Guest Post: My Journey to Publishing by Dennis Upkins

Today I’m so pleased to have Denny Upkins on the blog talking about his individual road to publishing.  You may not have heard or Denny but he’s a very wonderful human being that has been writing for year and I’ve known him for just as long.  He is publishing his second novel and has a slightly different journey into publishing in the US and I thought it would be nice to see how the US industry differs from the UK publishing world.  Over to Denny:


1. How many publishers did you pitch to with your first book?
Pitch my first book? To publishers? What is this crazy talk? Publishers pitched themselves to me. Much like my milkshake, my books brings all the publishers to the yard and they’re like it’s better than yours. Oh yes when publishers learned I finished my first book, they lavished me with money, diamonds, pearls, and jet rides all over the world, and then POOF, I woke up.
Actually a rough estimate, nearly 40 or 50 publishers I pitched to at minimum. When it came to publishing my first book, I left no stone unturned. As far as I was concerned, if I failed to get published, it wouldn’t be for lack of trying on my end.
2. Did you try to get an agent before or just went directly to publishers?
I reached out to both publishers and agents simultaneously.
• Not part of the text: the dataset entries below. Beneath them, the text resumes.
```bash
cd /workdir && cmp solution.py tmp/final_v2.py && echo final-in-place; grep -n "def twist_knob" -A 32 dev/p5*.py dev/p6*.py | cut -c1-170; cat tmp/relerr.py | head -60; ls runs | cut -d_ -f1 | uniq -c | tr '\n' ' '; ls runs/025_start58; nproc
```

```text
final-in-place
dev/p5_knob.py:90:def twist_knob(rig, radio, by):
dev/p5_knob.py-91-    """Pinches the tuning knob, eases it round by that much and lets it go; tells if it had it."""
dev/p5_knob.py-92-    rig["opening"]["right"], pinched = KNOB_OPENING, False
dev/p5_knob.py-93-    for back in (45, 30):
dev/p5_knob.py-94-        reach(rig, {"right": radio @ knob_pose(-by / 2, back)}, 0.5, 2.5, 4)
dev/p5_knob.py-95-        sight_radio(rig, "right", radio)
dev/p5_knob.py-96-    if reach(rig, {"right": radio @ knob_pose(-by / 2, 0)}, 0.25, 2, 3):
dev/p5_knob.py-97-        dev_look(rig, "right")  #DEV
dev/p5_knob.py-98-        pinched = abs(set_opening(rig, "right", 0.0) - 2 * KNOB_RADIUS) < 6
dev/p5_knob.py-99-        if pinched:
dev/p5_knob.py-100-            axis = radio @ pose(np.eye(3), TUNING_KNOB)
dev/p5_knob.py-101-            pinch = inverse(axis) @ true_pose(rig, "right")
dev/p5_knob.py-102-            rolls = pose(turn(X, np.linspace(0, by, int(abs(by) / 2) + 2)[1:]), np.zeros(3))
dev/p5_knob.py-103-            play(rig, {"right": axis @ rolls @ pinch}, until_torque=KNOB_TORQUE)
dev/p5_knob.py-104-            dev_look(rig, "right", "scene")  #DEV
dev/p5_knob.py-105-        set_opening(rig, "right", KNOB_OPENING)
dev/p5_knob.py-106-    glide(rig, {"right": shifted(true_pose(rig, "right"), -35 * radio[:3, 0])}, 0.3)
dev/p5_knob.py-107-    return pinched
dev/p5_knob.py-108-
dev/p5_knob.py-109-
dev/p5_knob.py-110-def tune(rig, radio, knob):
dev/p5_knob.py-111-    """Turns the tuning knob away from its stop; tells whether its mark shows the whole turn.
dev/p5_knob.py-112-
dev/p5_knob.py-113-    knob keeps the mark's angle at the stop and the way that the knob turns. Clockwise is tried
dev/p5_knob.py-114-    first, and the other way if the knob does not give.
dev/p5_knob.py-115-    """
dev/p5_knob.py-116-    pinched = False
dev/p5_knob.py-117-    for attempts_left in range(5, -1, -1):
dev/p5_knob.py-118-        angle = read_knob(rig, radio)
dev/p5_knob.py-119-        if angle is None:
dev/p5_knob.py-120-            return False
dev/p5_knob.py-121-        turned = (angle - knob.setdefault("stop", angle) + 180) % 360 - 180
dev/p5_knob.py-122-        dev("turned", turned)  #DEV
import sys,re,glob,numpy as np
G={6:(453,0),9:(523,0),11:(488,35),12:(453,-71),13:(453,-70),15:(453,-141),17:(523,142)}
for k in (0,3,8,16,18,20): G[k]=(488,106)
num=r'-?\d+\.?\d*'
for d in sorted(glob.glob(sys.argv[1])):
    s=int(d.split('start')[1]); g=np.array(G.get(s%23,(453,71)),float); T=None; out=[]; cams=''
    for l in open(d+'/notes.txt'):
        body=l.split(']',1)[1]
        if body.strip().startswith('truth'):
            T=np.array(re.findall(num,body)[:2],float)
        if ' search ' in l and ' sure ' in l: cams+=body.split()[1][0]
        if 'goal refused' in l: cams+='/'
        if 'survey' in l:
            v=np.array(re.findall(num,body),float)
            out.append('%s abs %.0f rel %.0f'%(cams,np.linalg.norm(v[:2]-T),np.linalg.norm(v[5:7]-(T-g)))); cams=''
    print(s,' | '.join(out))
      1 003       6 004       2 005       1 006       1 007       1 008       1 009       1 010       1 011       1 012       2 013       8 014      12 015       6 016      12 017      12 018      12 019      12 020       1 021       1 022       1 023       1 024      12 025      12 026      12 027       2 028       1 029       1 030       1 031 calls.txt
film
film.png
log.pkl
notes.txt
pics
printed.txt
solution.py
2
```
Agents can be invaluable in that they can get your foot in the door with major publishers who won’t even look at a submission without representation. Agents can also procure an excellent deal for an author. On the flipside of that, many agents won’t represent a writer unless they’ve already landed a contract on their own and have one in place. They want the surest bet. Many writers like myself were able to land a publisher without an agent so my advice would be to aim for both but don’t let the lack of one stop you from pursuing the other.
3. Did you get any rejections; what was it like and how did you deal with it?
I’ve never been rejected, ever. Milkshake….boys…..yard. Where do you keep hearing these rumors about me? They’re all lies. LIES I TELL YOU.
Seriously, did I get any rejections? Boy did I! To be honest, they ran the gamut. Some were standard form letters, some rejections were along the lines of great story just not a fit for us; some were along the lines of excellent story but we just just bought something similar to this; some publications and editors, well to this day I still haven’t heard back from. 
I wish I could say they were all professional or legit but then I’d be lying. Sadly even in the 21st century, having a novel written by a gay author of color that features an African-American teen and a white bisexual female teen protagonist will incite all manner of bigotry.
I’d be lying if I said it didn’t get to me at times, but when you know you’re fighting for something bigger than yourself (in my case diversity), it motivates you to step your game up and fight that much harder.
4. How long was it between completing your novel and signing on the dotting line?
God, it feels like it all happened in the span of a week but in actuality it was probably a couple of years. I first penned Hollowstone for my inaugural (and I’m proud to announce victorious) foray into NaNoWriMo: National Novel Writer’s Month in November of 2007. I revised and polished the novel throughout 2008 and made the submission rounds. During that time, I came upon Parker Publishing and I was sold by their tagline: Quality Fiction For Readers of Distinction. I learned later that Parker has a talented roster of writers including the late L.A. Banks. 
I remember when I submitted to Parker, I kept saying to myself, if I get picked up by a publisher, I truly hope it’s someone like them. Their mission statement epitomized the type of stories I’m striving to tell.
So it’s about 2010 and it’s been a year since I submitted to a publisher or agent. I hadn’t heard anything from Parker or anyone else. Not only was my writing career not where I wanted it to be, but I was also facing some other major life decisions. Stuck in a dead-end town, working in a call center that was proving to be taxing on my mental health, I wanted to escape. I also wanted to travel abroad and gain new skills. Desperate, I considered going into the Air Force. For those of you who aren’t familiar with the rights and laws stateside, the United States is not as progressive as it likes to boast; in fact quite the contrary. Key parts of the voting rights acts that were landmark victories for blacks and other people of color having the right to vote during the Civil Rights movement were struck down last year. Gay marriage and same sex unions are not recognized on a federal level and at the time Don’t Ask, Don’t Tell was still in effect making it illegal for out gay and lesbian soldiers to defend a country that frankly despises them. So for me to join the Air Force at that time, I would’ve had to go back into the closet. It was October of 2010 and  two weeks before I was scheduled to sign my enlistment papers, I received an email from Parker informing me that they wanted to publish Hollowstone and they attached a contract with the email. I don’t believe in coincidence and to me receiving that email right before I was scheduled to enlist was a sign of what my true calling and true purpose is, being a storyteller. Hollowstone was released in June of 2011 so while it may seem that long, in many respects it really wasn’t.
5. Were there any lessons you learned during the publishing process that you didn’t know beforehand?
One thing that’s definitely been instilled in me repeatedly is that your gut instincts/inner voice is an invaluable resource and to trust in it. Whether it’s regarding a contract, the theme of an anthology, whether or not to work with a certain editor, or plotting of a story you’re outlining, your inner voice is speaking to you for a very important reason. Listen and take heed.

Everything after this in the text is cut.